In deze strafzaak, behandeld door de Rechtbank Midden-Nederland op 23 augustus 2016, werd een 24-jarige man verdacht van mishandeling van een vrouw in Huizen op 20 september 2015. Tijdens de zitting op 9 augustus 2016 werd het bewijs tegen de verdachte besproken. De officier van justitie concludeerde dat er onvoldoende bewijs was om de verdachte te veroordelen en vroeg om vrijspraak. De verdediging steunde deze conclusie en stelde dat de rechtbank niet tot een bewezenverklaring kon komen.
De rechtbank oordeelde dat er wel aanwijzingen waren voor een ruzie met geweld, maar dat de verklaringen van zowel de aangeefster als de verdachte tegenstrijdig waren. De aangeefster had verklaard dat de verdachte haar meerdere keren had geslagen en geprobeerd had te wurgen, maar de rechtbank vond het letsel dat door de verbalisanten was waargenomen niet in overeenstemming met deze verklaringen. Er waren geen getuigen die de mishandeling hadden waargenomen, wat de zaak verder compliceerde.

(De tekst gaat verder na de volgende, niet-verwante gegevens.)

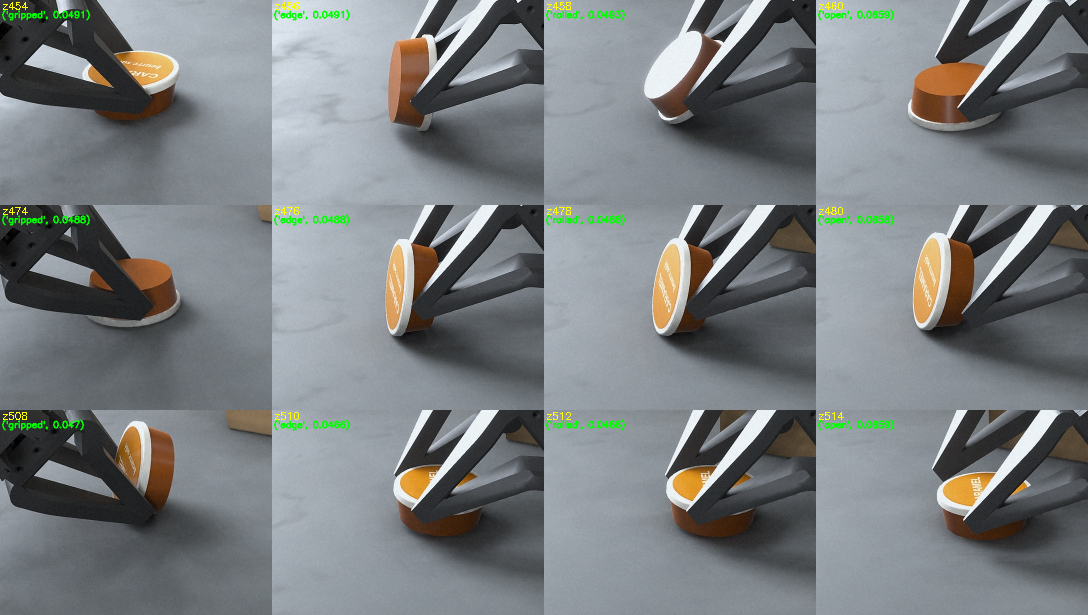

Uiteindelijk oordeelde de rechtbank dat er niet wettig en overtuigend bewijs was dat de verdachte het ten laste gelegde had begaan. De rechtbank sprak de verdachte vrij van de beschuldigingen en verklaarde de vordering van de benadeelde partij niet-ontvankelijk, met de mogelijkheid om deze bij de burgerlijke rechter aan te brengen. De vorderingen tot tenuitvoerlegging werden eveneens afgewezen. Dit vonnis werd uitgesproken door een meervoudige kamer, waarbij de voorzitter, mr. M.S. Mehilal, niet in staat was het vonnis mee te ondertekenen.